Les marionnettes du
Muppet Show affichent, à l’origine, une
double nationalité, anglo-américaine. Elles apparaissent, en effet, pour la
première fois sur le petit écran en 1976, conjointement sur les chaines de
télévision CBS aux USA et ITV en Angleterre. Rapidement remarquées par les
diffuseurs du monde entier, elles accèdent vite à une renommée internationale
qui perdure encore aujourd’hui.

La première version de leur célèbre show comptabilise ainsi
un total de 120 numéros. Il débarque en France dès 1977 et fait, alors, les
beaux jours d’Antenne 2. Rediffusées à de multiples occasions, naviguant d’une
chaine à l’autre, les aventures de Kermit, Peggy et compagnie marquent sans mal
l’inconscient des téléspectateurs français qui leur conservent une place de
choix dans leur mémoire télévisuelle.
En 1996, dans la foulée d’une tentative de renaissance
outre-Atlantique du célèbre show sur la chaine ABC, une nouvelle version du Muppet Show,
rebaptisée Muppets Tonight, débarque sur le petit écran français.
Canal + se charge alors de sa diffusion et le propose, en clair, le samedi à
19h. Comme aux U.S.A., le téléspectateur n’accroche pas à l’émission. L’accueil
est d’ailleurs à mille lieux du triomphe connu à la fin des années 70.
L’audience ne décolle pas si bien que le show est stoppé net. L’échec est
cinglant dans la mesure où, depuis leur première carrière à la télévision, les
Muppets parviennent toujours à des scores tout à fait satisfaisants dans les
salles obscures. Leurs films (Les
Muppets, ça c'est du cinéma ! - 1979,
La Grande
Aventure des Muppets -1981, Les Muppets à Manhattan
-1984, et
Noël Chez les Muppets – 1992, L'île au
Trésor des Muppets - 1996 et Les Muppets dans l'Espace
-1999) trouvent, il est vrai, toujours le moyen d’attirer les foules, même si
une érosion progressive des ventes de billets s’observe à chaque opus.

Le succès est-il déjà en train de quitter les Muppets ? Une
chose est sure, la bataille autour de leurs droits d’exploitation n’a pas
arrangé leurs carrières.
Alors que la construction de l'attraction Muppets Vision 3D
du parc Disney-MGM studios à Walt Disney World en Floride n'est pas
encore achevée, Jim Henson et la Walt Disney Company annoncent, en effet, en
août 1989, le rachat, par cette dernière, de tous les droits et licences
couvrant les Muppets.
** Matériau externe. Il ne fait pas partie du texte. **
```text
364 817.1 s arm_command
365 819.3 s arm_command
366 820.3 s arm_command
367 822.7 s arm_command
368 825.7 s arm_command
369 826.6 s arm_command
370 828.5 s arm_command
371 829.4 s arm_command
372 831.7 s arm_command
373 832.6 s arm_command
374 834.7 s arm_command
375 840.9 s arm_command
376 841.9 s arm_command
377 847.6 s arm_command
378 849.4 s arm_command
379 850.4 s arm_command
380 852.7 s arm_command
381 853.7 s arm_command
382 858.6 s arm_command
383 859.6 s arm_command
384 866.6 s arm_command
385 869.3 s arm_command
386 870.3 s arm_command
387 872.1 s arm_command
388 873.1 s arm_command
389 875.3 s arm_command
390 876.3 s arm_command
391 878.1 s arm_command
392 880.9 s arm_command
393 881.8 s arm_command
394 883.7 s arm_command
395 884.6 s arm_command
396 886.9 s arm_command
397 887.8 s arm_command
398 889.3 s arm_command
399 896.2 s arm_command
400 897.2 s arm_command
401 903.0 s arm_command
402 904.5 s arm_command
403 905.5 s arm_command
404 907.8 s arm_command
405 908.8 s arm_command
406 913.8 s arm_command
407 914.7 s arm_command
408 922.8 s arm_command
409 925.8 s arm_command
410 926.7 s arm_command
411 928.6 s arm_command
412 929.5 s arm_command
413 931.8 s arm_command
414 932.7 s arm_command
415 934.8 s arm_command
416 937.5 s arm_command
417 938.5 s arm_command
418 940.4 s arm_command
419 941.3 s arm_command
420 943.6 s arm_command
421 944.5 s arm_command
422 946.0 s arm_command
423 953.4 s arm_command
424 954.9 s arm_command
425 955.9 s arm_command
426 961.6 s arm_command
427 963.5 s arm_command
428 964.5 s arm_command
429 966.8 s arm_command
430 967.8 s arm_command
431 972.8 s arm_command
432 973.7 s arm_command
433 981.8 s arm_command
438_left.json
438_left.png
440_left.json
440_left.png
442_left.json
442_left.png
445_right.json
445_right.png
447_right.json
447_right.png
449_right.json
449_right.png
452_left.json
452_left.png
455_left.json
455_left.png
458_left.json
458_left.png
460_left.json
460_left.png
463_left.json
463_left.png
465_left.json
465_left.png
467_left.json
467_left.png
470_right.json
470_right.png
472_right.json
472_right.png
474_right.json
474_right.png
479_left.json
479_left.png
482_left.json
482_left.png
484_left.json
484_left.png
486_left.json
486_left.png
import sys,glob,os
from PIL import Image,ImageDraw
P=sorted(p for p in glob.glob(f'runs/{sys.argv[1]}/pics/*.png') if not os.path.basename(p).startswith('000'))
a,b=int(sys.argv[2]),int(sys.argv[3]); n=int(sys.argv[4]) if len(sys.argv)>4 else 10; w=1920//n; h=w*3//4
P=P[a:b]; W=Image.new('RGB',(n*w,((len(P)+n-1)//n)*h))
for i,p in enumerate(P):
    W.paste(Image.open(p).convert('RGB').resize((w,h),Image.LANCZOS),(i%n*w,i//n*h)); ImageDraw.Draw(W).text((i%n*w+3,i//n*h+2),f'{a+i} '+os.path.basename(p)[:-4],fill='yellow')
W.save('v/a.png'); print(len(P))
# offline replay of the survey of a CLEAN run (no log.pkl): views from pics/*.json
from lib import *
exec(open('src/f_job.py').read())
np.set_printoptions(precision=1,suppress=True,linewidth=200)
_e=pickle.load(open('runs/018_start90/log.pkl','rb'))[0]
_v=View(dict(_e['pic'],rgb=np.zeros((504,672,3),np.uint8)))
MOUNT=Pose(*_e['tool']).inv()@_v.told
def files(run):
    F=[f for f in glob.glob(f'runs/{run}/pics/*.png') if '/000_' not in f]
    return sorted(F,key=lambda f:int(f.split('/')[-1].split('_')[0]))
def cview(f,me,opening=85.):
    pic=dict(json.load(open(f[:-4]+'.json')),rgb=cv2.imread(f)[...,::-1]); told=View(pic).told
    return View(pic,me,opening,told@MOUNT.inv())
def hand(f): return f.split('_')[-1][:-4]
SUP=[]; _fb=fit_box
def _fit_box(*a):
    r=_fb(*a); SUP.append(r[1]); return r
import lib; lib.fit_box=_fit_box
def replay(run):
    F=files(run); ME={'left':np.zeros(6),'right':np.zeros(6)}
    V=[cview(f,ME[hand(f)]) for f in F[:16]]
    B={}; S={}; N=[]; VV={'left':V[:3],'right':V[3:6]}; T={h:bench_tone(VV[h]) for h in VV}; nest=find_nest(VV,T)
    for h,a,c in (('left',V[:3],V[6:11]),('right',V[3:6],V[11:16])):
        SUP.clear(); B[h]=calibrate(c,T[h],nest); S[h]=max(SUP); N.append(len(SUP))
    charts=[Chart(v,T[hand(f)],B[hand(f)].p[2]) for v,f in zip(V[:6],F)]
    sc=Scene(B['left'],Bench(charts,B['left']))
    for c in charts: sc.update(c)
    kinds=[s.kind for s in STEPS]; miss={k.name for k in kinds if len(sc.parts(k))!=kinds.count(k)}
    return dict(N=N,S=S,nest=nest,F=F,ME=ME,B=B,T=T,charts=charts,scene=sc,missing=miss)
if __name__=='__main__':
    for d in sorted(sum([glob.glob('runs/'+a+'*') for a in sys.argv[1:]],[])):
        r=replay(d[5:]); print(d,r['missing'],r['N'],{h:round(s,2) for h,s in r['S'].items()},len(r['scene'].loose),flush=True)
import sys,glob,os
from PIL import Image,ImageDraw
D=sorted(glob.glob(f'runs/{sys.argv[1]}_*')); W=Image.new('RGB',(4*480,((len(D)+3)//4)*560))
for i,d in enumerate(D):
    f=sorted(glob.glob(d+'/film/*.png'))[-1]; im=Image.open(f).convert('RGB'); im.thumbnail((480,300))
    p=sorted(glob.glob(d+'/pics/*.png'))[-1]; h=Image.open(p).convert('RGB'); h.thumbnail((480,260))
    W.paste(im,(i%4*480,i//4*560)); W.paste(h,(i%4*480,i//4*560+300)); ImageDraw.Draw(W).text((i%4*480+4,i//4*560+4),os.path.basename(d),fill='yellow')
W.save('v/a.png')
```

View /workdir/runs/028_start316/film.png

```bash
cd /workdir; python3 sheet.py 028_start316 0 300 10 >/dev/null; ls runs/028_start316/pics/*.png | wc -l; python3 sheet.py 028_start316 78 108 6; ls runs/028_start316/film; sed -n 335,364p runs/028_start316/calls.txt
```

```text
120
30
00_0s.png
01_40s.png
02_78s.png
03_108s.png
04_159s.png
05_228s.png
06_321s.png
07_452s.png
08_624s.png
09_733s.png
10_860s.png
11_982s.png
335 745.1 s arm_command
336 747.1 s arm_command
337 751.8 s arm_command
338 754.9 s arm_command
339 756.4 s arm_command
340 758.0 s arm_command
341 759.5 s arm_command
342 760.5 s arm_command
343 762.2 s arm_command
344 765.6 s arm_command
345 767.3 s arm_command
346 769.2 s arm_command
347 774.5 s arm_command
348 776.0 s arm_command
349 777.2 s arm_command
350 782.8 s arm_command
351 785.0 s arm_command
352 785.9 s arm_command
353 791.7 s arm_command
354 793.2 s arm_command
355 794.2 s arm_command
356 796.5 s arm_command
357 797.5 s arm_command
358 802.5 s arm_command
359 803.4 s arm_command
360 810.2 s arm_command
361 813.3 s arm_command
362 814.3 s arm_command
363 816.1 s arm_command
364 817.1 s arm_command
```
Hélas, un blocage juridique et le décès prématuré de Jim
Henson, en mai 1990, rendent, moins d'un an plus tard, l'accord caduc. Cette
situation, pour le moins instable, explique ainsi que Disney n'ait, en fait,
produit que les quatrième et cinquième films des Muppets, à savoir :
Noël Chez les Muppets en 1992 et L'île au
Trésor des Muppets en 1996. Il faudra attendre, ensuite, prés
de quatorze ans, en avril 2004, pour voir Disney mettre enfin la main sur le
catalogue de Jim Henson et sceller à jamais la filiation entre Mickey et Kermit.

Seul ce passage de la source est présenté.